La ley previa que motivó la protesta judicial fue considerada incompatible con las garantías constitucionales por tribunales federales. En aquel entonces, Trump había aplicado aranceles bajo un marco legal que los magistrados entendieron excedía las atribuciones presidenciales. Sin embargo, la Administración de Trump ha optado ahora por fundamentar sus nuevas tarifas en la Sección 301 de la Ley de Comercio de 1974, una disposición que concede al Ejecutivo facultades para imponer medidas compensatorias cuando se detecten prácticas comerciales desleales de otros países, sin recurrir a la normativa previamente rechazada por los jueces.

La Sección 301, empleada por Trump, permite al Ejecutivo convocar investigaciones ante la Oficina del Representante Comercial de Estados Unidos (USTR) para valorar si ciertas políticas foráneas perjudican la industria nacional.
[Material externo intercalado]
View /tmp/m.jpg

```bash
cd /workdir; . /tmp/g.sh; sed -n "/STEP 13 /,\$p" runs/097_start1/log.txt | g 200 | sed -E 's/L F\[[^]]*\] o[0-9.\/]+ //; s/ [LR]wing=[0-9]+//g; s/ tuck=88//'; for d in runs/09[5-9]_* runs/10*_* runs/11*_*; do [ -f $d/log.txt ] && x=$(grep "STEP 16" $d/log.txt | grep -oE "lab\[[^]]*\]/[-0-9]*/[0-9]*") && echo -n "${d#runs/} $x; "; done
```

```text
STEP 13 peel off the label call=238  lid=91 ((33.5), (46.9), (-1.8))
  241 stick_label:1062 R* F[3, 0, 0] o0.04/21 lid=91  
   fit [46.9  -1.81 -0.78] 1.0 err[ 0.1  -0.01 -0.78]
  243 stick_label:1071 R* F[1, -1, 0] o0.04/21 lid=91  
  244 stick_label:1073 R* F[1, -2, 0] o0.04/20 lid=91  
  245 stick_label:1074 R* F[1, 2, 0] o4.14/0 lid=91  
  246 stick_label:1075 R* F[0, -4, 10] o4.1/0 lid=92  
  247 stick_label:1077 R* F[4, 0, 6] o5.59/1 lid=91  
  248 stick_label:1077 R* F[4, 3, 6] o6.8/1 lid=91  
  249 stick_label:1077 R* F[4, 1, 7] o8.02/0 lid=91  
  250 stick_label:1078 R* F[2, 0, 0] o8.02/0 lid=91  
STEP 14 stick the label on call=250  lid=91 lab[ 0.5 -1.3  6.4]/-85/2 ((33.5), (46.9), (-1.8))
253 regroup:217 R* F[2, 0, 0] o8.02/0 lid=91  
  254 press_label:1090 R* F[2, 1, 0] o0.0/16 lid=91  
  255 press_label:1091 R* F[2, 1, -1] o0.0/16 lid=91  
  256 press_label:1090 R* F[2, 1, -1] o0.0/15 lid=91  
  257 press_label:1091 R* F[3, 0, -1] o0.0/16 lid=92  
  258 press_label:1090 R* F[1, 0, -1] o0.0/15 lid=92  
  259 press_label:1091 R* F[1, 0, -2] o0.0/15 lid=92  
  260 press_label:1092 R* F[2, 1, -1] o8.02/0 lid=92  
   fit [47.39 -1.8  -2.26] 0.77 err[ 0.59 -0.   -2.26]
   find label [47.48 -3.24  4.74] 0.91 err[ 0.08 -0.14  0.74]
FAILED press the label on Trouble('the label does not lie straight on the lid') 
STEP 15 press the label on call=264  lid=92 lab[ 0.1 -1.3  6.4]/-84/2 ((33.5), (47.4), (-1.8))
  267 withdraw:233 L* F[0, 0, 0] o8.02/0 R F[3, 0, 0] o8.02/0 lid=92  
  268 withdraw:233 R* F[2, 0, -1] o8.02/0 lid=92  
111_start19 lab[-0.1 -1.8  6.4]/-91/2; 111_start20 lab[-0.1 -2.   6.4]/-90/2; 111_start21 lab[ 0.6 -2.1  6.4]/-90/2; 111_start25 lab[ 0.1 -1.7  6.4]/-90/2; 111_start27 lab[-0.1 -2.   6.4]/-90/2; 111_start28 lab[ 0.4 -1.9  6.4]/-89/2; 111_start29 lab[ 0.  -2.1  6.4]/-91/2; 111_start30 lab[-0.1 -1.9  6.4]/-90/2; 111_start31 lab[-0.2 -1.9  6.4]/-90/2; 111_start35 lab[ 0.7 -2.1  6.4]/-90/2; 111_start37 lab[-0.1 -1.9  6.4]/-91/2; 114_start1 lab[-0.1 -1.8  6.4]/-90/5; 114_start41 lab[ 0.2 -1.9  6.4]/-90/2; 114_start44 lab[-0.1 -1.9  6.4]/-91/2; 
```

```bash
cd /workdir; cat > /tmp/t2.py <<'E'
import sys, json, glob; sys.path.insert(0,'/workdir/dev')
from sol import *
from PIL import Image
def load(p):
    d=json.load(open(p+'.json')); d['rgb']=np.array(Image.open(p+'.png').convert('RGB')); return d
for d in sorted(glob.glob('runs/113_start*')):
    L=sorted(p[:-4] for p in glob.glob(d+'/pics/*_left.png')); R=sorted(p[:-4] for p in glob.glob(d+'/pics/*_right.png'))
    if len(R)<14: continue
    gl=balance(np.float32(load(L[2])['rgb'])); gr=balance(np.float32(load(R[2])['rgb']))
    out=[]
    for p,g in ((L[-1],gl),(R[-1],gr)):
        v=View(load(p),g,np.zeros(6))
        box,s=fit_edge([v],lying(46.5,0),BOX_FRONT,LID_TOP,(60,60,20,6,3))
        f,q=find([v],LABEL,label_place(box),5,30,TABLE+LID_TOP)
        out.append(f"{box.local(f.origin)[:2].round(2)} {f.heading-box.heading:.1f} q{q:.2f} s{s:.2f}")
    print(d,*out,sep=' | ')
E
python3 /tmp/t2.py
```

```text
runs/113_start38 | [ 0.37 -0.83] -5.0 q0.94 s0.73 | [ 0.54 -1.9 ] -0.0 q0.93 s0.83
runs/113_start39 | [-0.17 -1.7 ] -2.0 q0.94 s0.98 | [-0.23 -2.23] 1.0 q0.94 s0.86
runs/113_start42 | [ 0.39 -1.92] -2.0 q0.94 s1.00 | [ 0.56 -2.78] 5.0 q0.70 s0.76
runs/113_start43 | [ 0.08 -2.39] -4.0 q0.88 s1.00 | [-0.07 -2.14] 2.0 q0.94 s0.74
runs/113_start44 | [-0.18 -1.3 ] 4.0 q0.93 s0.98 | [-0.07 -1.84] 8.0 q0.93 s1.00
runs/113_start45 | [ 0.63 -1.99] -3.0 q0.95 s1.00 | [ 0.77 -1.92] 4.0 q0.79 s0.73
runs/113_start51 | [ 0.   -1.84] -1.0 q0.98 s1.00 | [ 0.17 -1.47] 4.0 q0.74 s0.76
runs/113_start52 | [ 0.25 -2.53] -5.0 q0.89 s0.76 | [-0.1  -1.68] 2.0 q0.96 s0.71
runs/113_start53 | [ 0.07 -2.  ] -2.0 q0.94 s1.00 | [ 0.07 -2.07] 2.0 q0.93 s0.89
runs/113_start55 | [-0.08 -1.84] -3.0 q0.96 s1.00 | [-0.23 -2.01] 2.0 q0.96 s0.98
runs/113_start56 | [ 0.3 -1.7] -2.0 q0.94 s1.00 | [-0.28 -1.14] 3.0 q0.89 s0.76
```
Una vez concluida esa indagación, la Presidencia puede dictar aranceles o restricciones temporales con el objetivo de presionar al país identificado y reequilibrar el flujo comercial. Dado que el Poder Judicial ya validó la constitucionalidad de la Sección 301 en otros precedentes, esta ruta jurídica se considera más sólida frente a posibles nuevas demandas.

El carácter transitorio de estas tarifas supone que, tras su puesta en marcha, el Departamento de Comercio y la USTR deberán presentar informes de evaluación periódicos que justifiquen su continuidad o bien planteen su derogación. De acuerdo con la propia normativa, la imposición no podrá prolongarse de forma indefinida sin una reevaluación exhaustiva de los efectos económicos y de las relaciones bilaterales con los países afectados. En caso de que el análisis indique un impacto adverso demasiado severo o una mejora de las condiciones originales, las tarifas podrían quedar automáticamente sin efecto.

En el contexto histórico de la Administración Trump, estas medidas se enmarcan en una serie de iniciativas tendentes a proteger ciertos sectores industriales de Estados Unidos, especialmente aquellos considerados estratégicos para la seguridad nacional y el empleo interno. A lo largo de su mandato, Trump ha recurrido tanto a la Sección 232 (relativa a la seguridad) como a la Sección 301 (en materia de comercio injusto) para imponer gravámenes a productos de países como China, la Unión Europea o Canadá, siempre buscando un equilibrio entre la protección del mercado doméstico y el mantenimiento de fórmulas de negociación diplomática.

Las nuevas tarifas, por tanto, suponen una adaptación táctica de la Administración de Trump a los dictámenes judiciales previos, procurando ampararse en una ley con trayectoria de uso en el sistema legal estadounidense. A la espera de observar los informes de seguimiento, la comunidad empresarial y los gobiernos extranjeros afectados estarán atentos a la evolución de estas tasas y a la posible apertura de nuevas fases de diálogo comercial, destinadas a resolver disputas sin prolongar indefinidamente las barreras arancelarias.